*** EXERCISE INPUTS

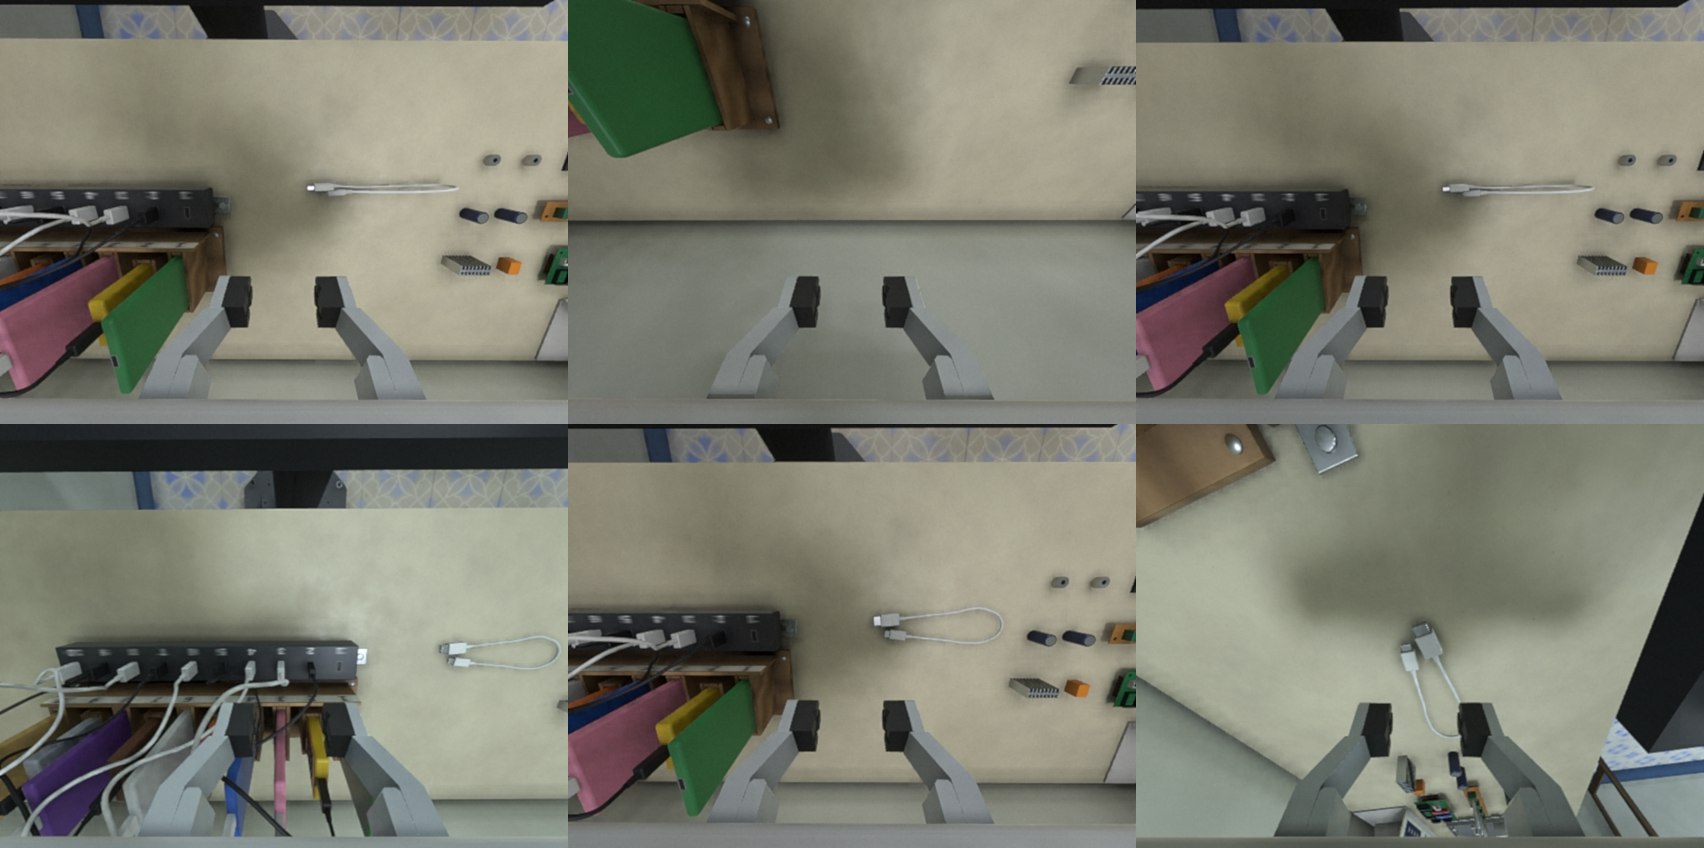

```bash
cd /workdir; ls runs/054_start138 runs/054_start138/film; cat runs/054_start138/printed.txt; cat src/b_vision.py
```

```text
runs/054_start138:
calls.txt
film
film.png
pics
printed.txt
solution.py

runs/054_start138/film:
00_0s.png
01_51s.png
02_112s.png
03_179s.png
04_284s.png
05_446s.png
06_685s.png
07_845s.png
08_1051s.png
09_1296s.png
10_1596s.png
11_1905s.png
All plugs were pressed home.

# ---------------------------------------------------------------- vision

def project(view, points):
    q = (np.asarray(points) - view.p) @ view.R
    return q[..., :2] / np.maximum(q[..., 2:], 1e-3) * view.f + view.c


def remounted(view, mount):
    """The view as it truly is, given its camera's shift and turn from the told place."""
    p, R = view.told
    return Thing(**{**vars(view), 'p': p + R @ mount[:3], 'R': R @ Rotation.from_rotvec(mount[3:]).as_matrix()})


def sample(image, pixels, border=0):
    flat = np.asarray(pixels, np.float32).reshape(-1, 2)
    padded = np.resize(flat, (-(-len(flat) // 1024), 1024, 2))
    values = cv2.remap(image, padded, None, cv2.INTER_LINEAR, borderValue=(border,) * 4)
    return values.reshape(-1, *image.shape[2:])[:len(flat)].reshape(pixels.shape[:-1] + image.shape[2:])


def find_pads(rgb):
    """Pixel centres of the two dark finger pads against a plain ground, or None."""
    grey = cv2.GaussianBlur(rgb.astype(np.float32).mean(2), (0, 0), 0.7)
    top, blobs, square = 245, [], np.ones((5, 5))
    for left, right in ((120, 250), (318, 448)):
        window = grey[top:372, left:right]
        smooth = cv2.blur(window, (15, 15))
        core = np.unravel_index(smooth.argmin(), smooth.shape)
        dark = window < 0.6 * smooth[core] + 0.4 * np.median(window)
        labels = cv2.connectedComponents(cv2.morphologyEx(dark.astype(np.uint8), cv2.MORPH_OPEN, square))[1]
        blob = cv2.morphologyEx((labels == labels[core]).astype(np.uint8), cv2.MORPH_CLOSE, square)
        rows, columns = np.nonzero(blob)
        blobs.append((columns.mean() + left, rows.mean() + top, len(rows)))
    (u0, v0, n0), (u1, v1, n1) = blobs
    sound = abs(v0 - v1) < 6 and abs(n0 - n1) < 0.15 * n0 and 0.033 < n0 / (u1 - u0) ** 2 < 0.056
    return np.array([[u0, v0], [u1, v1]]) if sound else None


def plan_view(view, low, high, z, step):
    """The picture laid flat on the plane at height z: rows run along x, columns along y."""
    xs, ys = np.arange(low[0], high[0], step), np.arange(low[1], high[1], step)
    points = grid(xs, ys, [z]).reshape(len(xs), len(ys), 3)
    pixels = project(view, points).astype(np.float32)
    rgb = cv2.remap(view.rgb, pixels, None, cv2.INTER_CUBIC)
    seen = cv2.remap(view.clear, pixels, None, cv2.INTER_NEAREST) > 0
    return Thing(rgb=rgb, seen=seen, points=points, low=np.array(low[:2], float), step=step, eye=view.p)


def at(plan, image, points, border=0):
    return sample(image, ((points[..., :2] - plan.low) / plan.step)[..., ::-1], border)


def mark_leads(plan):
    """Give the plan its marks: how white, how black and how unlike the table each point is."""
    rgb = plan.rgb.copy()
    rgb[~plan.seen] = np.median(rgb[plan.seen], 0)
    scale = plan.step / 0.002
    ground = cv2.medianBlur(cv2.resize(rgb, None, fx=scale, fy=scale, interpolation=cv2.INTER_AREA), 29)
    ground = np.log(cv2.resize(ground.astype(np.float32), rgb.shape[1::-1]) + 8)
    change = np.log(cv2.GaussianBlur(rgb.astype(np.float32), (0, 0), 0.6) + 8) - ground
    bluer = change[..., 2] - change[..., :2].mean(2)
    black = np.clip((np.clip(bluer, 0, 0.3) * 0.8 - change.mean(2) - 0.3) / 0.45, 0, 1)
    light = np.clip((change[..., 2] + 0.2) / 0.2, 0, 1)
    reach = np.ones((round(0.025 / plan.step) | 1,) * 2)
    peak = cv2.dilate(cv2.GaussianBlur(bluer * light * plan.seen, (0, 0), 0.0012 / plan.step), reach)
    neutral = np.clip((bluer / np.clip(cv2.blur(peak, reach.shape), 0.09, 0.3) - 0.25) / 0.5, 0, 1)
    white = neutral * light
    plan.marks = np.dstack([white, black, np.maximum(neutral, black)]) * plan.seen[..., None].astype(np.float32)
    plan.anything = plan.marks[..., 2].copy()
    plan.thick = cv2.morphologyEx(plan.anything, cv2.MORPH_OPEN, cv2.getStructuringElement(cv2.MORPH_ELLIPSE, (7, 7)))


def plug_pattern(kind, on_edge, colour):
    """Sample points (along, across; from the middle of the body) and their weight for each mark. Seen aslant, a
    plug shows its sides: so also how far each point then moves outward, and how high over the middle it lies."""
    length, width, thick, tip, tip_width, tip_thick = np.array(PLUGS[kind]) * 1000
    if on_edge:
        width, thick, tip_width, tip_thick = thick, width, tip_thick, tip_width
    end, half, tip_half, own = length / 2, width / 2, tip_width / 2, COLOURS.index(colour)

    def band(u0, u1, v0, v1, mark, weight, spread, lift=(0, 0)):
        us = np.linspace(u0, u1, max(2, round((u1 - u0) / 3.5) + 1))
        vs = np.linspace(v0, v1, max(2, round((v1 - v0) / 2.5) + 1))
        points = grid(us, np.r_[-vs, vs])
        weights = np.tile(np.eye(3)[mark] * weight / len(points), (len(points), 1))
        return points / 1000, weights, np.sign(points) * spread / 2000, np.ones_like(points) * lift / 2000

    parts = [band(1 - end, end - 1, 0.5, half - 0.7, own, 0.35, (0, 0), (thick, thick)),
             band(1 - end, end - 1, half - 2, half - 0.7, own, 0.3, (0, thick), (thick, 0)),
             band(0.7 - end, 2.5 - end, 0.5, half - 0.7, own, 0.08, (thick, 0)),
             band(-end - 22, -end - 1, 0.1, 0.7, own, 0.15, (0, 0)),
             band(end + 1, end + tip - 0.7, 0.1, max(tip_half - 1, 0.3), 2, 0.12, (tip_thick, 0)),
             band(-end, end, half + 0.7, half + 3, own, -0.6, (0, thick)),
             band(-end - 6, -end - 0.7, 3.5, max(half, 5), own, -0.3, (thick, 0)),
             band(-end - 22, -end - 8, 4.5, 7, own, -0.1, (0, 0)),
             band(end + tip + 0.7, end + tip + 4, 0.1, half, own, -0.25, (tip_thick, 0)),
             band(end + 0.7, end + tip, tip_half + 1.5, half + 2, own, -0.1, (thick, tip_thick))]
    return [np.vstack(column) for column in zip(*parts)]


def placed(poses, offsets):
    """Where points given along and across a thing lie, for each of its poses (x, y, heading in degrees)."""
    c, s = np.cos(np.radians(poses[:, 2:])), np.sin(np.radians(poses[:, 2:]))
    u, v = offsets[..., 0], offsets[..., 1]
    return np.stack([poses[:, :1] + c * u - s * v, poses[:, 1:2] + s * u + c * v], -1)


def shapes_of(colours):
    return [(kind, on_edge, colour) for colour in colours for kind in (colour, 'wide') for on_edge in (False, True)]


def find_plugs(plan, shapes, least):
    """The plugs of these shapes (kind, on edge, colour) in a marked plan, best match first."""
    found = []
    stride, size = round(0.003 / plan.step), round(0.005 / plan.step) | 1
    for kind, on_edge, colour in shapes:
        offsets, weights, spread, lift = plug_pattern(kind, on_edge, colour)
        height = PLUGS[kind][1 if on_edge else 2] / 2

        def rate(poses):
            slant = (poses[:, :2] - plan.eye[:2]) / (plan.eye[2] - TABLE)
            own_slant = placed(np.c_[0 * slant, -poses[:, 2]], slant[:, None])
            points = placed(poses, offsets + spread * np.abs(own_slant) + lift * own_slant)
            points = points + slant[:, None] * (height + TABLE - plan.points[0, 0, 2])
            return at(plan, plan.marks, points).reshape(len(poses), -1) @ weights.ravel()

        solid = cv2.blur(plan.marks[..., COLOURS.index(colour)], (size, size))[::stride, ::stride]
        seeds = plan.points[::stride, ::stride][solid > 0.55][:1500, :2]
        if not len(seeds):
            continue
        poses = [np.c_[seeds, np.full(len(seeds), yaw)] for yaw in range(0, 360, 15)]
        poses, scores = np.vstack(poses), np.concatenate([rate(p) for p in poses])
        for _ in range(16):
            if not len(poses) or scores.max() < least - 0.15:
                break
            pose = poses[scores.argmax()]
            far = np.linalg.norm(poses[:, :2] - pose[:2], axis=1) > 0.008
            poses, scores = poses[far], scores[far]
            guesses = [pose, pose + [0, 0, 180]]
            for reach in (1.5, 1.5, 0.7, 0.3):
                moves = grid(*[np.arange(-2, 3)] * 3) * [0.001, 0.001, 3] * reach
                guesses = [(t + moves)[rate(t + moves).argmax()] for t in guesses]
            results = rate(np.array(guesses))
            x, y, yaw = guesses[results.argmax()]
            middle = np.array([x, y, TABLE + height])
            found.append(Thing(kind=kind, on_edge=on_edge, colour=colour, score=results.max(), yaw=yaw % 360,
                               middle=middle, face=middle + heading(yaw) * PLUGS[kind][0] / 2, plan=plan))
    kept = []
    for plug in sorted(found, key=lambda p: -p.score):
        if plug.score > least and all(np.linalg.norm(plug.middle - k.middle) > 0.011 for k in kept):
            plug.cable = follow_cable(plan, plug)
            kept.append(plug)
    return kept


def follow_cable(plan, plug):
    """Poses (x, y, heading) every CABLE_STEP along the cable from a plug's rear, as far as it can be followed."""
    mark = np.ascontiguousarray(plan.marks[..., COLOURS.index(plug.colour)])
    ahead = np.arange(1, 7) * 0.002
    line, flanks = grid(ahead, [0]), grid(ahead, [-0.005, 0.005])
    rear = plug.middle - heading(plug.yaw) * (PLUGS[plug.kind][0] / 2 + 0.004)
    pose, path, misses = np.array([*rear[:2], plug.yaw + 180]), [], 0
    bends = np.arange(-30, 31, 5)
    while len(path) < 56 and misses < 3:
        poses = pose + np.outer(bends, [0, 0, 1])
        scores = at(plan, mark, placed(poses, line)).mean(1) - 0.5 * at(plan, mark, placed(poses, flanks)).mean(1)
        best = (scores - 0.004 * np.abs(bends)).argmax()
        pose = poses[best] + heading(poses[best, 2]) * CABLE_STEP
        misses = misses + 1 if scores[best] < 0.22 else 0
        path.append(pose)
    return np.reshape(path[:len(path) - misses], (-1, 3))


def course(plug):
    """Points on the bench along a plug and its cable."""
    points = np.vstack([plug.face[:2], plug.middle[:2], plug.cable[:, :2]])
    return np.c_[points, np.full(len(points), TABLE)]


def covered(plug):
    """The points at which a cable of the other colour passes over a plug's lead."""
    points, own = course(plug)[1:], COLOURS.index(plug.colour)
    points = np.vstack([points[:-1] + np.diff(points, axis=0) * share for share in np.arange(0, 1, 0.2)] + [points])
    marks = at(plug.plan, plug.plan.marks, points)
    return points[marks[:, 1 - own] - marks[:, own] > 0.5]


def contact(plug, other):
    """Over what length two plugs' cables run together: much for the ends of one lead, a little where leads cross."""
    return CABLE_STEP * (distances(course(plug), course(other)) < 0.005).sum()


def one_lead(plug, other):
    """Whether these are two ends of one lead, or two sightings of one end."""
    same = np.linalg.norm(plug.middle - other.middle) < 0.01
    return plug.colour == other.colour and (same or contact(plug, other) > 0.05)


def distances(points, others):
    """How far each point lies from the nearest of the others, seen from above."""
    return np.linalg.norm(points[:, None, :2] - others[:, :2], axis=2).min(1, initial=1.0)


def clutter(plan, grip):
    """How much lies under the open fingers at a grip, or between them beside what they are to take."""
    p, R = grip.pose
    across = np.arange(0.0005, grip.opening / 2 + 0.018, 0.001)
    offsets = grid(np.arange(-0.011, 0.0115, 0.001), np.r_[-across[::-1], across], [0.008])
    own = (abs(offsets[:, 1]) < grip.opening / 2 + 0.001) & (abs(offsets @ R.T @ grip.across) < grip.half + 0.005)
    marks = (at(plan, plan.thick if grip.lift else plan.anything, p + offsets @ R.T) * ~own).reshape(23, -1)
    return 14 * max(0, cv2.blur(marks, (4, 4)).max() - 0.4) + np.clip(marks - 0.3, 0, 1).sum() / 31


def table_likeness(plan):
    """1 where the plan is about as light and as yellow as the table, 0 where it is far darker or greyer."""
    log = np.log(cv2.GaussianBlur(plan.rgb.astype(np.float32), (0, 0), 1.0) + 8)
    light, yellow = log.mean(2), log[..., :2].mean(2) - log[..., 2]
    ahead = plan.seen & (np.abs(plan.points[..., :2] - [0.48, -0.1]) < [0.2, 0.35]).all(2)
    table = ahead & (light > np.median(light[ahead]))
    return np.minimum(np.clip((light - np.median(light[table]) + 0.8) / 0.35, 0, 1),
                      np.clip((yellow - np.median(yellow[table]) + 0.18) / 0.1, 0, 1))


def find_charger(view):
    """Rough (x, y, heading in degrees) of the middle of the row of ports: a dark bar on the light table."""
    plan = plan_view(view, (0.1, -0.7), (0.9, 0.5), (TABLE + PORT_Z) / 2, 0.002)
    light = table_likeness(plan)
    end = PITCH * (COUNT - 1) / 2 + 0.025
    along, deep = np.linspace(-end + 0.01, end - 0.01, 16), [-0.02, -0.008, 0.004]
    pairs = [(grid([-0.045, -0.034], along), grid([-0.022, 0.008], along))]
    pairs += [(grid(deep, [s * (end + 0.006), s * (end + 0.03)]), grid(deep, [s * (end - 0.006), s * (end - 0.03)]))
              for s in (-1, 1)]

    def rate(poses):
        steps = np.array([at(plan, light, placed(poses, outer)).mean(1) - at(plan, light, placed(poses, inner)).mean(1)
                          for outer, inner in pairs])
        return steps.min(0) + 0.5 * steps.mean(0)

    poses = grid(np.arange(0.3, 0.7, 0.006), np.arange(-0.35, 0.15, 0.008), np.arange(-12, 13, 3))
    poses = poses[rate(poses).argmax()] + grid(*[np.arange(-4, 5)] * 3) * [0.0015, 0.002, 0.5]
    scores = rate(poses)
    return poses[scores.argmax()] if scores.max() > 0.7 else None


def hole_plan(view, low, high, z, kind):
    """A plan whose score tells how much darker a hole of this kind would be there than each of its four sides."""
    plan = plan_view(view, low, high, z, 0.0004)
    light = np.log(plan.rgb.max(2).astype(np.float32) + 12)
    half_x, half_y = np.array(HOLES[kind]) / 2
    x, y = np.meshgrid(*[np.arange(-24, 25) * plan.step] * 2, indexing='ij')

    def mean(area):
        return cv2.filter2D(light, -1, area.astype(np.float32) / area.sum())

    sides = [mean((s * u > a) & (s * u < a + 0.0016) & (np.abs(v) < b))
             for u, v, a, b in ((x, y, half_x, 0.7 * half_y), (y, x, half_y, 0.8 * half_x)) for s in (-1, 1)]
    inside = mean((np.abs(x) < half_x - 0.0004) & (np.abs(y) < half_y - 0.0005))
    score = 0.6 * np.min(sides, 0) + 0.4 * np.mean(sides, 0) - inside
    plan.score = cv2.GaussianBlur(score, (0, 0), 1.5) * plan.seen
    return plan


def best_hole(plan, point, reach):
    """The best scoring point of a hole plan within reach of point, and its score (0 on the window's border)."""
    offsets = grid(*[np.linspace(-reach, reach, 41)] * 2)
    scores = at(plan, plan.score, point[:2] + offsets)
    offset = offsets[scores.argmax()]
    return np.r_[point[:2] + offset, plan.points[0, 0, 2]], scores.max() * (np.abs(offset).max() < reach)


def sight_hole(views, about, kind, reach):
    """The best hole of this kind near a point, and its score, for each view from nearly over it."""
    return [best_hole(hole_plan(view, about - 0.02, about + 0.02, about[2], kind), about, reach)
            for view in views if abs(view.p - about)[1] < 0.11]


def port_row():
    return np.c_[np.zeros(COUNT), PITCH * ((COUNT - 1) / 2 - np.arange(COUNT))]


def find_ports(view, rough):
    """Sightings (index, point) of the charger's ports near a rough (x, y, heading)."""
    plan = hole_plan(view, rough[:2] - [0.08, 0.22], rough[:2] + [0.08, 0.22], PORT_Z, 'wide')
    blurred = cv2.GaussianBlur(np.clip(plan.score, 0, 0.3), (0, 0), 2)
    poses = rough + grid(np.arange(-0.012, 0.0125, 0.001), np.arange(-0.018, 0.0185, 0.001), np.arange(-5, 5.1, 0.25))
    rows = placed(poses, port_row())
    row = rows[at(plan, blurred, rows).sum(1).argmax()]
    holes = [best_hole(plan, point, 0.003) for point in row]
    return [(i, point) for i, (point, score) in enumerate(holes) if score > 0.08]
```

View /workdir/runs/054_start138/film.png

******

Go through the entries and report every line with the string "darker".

    """1 where the plan is about as light and as yellow as the table, 0 where it is far darker or greyer."""
    """A plan whose score tells how much darker a hole of this kind would be there than each of its four sides."""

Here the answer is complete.